Temporal Databases
If you were following the replies to the Column-based Databases, Sybase IQ and SAND Technologies thread last week, here's another concept that'll get your head spinning : Temporal Databases.
I've been following this idea since a couple of weeks ago, when Doug Burns reported on a presentation Oracle's Rob Squire gave on the subject (slides here, but you need UKOUG membership to download). The concept behind temporal databases is that our existing way of storing relational data is much like a spreadsheet - rows of individual columns - that gives us a snapshot of the data in time. Temporal databases add a third dimension, time, that allows us to see the data as it was at a particular point in time. This blog posting by Adam Young gives a good example, using Google searches as an example, where a few years ago if you'd searched for "Troy" you'd have got links to a few historical web sites, now you'd just get stuff about Brad Pitt.
Of course the first thing you think of here is that Oracle already provides this, in the form of Flashback, but in the world of temporal databases this only makes Oracle a "rollback" database which is only part of the story - you can also get "historical" databases that store data with respect to valid time (as opposed to transaction time, which is what Flashback gives you the ability to access), and "bi-temporal" databases, which store data with respect to both valid and transaction time.
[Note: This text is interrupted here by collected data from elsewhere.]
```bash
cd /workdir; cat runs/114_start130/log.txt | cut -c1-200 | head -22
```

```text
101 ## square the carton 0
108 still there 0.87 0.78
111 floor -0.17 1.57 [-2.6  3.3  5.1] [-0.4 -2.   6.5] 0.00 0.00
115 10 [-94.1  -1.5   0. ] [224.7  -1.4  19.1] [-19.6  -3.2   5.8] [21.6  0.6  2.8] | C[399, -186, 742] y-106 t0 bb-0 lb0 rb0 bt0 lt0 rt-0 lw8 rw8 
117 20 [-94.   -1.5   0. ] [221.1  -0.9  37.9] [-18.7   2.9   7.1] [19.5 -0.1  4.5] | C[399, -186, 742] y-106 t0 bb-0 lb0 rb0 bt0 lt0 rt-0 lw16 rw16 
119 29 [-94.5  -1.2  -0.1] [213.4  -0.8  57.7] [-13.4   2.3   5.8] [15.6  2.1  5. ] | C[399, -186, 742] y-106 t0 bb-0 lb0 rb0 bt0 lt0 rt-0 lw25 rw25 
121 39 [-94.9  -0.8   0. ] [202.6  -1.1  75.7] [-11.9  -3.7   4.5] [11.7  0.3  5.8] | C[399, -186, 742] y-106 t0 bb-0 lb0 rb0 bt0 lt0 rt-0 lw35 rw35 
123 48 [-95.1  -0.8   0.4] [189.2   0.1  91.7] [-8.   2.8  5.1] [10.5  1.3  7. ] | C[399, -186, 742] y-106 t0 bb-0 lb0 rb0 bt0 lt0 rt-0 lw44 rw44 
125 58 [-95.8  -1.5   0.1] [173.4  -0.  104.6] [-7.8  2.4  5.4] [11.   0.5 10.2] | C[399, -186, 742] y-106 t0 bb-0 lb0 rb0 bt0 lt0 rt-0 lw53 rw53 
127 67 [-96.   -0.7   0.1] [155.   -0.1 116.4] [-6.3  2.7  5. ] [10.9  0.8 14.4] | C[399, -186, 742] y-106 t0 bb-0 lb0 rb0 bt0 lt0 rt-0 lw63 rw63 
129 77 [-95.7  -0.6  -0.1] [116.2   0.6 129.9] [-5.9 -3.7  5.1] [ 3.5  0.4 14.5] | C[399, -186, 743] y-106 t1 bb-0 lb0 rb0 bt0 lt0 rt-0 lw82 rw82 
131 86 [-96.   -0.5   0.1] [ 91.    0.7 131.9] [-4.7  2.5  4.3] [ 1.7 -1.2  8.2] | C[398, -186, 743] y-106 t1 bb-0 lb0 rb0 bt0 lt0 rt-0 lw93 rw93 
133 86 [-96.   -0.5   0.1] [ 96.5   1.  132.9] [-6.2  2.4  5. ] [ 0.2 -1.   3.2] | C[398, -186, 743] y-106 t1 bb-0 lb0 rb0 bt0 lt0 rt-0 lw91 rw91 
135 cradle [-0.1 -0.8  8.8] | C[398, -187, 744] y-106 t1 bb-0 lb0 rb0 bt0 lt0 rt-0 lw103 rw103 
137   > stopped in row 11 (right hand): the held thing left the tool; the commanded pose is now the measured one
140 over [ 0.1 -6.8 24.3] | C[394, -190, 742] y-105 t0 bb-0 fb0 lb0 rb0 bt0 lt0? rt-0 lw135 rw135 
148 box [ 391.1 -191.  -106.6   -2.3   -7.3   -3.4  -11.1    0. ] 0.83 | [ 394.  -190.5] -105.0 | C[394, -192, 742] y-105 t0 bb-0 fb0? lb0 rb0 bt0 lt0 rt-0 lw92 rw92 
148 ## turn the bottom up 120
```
The slides by Rob Squire then go on to say why retro-fitting temporal features onto regular database application is difficult, because a simple join would then require lots of conditions, where clauses and so forth to make sure you just bring back the data for a particular valid time, and thing like constraints get quite interesting as a record could be in the temporal database as inserted at one point, then deleted, then inserted again at a later date - how do you deal with primary and foreign key constraints here?
Now the reason this caught my eye was it's obvious relevance to data warehousing; we store "temporal" data all the time, so that for example we can compare sales with today's regional structure compared to what it was a year ago. To do this we have to put in place "slowly-changing dimension" tables (this blog posting explains the background quite well) which apart from being a pain to set up and maintain, make the querying process a lot more involved and as Jeff Moss points out, could potentially make life hard for the cost-based optimiser. How nice it would be if the database handled the temporal aspect for us, automatically allowing us to look back in time to see that data as it was a year or a month ago, without having to code this bit in ourselves?
So, is anyone else looking at temporal databases, especially in a data warehousing environment? If so, is this as part of an Oracle solution, or are you using a new temporal-based database such as TimeDB? Feedback would be appreciated.